> Threading instead of forking?  None of these do
> either.  Apache is a
> pre-forking multi-process server and both PHP and
> mod_perl are part of
> these pre-forked processes.  Neither mod_perl nor
> PHP do any threading nor forking. 

??? I didn't get this? Aren't these pre-forked
processes handle requests using threads internally?
Say you configure apache to pre-fork 5 server
processes, what you are saying implies that you can
only handle 5 concurrent requests?????? can you please
explain this more?

> Again, the architectural difference makes this a lot
> easier to do in a
> single-process JVM scenario.  Note that such a
> single-process JVM
> architecture which maintains static objects is very
> hard to scale cleanly.

Actually, as far as I know, you can configure tomcat
or other servlet engines to start multiple servlet
engines (JVMs) and the dispatcher code makes sure that
every user goes to the same JVM for subsequent
requests.
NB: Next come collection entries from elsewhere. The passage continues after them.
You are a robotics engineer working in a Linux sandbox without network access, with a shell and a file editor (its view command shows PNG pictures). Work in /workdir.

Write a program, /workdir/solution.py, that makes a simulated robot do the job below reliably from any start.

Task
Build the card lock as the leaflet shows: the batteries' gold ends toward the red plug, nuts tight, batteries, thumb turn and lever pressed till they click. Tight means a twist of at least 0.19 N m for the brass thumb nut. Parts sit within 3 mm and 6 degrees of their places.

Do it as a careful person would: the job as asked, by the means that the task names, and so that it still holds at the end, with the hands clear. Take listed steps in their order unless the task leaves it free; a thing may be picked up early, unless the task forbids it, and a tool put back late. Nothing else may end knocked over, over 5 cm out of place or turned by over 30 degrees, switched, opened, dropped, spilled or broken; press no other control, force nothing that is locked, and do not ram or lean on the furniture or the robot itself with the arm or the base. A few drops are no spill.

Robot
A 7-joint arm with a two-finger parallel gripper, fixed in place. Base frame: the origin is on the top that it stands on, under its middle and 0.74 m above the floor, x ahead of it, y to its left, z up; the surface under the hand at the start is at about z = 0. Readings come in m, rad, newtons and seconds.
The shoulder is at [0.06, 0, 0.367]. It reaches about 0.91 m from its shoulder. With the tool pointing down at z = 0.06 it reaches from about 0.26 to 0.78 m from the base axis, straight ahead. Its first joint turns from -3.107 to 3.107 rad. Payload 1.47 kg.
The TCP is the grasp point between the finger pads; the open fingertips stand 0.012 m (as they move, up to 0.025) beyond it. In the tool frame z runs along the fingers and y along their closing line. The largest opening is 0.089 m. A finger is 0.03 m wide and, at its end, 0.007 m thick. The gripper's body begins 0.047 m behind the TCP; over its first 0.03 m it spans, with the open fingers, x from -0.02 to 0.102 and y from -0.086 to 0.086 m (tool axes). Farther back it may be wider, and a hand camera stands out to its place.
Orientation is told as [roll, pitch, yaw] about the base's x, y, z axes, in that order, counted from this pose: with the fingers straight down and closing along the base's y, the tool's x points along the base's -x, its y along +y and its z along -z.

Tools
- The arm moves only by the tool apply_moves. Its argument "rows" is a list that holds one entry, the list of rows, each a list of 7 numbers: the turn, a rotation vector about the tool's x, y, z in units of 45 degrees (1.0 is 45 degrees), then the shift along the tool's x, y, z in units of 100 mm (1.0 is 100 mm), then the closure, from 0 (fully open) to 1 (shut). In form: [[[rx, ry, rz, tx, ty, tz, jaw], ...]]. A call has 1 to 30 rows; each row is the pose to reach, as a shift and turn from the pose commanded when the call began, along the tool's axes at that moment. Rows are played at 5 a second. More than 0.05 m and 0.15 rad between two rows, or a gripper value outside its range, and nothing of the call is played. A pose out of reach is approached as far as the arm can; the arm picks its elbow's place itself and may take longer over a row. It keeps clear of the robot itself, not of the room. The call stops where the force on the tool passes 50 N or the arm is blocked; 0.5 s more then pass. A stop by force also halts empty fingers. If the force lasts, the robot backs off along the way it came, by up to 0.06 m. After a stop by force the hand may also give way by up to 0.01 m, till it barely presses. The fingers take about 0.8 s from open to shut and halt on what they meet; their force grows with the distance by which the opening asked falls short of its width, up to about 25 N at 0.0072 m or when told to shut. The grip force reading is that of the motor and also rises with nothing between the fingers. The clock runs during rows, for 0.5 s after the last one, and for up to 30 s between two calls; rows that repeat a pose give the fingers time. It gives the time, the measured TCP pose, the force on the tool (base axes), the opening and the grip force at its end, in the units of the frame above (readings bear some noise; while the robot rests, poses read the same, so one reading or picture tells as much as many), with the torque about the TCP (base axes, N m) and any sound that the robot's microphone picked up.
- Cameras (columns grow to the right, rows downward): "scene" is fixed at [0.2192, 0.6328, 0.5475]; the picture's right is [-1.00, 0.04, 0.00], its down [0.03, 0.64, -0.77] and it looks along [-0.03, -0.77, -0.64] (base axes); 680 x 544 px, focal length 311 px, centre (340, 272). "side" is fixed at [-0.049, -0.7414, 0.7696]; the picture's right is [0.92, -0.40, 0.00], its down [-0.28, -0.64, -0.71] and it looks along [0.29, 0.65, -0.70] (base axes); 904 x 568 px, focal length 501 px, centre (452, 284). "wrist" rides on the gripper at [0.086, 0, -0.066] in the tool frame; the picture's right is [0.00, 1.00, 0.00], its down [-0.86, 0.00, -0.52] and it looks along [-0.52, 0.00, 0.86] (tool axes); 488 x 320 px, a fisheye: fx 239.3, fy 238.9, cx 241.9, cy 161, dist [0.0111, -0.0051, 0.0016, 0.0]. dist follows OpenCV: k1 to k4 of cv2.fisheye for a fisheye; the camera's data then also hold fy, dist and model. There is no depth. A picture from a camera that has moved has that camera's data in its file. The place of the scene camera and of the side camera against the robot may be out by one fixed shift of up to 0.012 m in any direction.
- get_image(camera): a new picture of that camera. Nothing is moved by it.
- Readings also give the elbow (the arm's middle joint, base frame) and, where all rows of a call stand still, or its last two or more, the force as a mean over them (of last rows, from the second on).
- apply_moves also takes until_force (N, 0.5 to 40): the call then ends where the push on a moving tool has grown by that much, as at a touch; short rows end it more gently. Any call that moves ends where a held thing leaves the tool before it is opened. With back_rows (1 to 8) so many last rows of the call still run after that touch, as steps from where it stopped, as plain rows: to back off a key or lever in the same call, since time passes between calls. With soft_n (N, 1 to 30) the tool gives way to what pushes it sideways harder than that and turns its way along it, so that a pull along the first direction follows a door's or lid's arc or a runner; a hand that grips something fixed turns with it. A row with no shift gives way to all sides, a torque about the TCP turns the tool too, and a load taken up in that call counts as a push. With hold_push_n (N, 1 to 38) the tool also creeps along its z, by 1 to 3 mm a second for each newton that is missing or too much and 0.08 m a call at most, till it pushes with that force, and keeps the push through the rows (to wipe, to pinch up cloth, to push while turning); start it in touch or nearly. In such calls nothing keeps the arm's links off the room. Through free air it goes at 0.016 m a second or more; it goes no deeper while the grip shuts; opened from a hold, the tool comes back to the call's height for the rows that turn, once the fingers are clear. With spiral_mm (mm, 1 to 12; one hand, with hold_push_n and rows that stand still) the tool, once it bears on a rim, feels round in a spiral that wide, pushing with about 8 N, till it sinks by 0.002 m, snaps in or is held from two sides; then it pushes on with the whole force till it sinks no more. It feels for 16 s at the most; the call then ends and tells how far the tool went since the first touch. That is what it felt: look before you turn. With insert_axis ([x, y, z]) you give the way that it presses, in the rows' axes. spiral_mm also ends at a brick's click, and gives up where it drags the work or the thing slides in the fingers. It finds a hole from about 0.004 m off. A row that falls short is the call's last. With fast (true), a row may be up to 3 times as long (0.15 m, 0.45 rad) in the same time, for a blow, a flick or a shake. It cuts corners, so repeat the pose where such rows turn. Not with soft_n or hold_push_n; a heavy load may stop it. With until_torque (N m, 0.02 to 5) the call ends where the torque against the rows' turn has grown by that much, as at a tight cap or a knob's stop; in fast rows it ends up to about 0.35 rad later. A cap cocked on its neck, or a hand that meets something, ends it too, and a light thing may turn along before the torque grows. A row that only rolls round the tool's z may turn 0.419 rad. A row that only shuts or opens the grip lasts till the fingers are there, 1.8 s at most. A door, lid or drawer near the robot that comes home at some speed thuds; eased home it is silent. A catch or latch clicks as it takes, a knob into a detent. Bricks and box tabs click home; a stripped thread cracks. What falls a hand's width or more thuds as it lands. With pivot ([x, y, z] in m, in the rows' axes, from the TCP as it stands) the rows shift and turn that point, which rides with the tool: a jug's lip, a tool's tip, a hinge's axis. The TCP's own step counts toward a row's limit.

So, you can scale with this architecture...

> The lifecycle of a request/response matches the
> lifecycle of an HTTP request/response.

Actually, I was asking the low-level information, I
mean something like web server receives the request,
hands this over to mod_php, that requests a thread
from the worker threads, so on so forth...

Anyways, once again, thanks for your time...
Baho.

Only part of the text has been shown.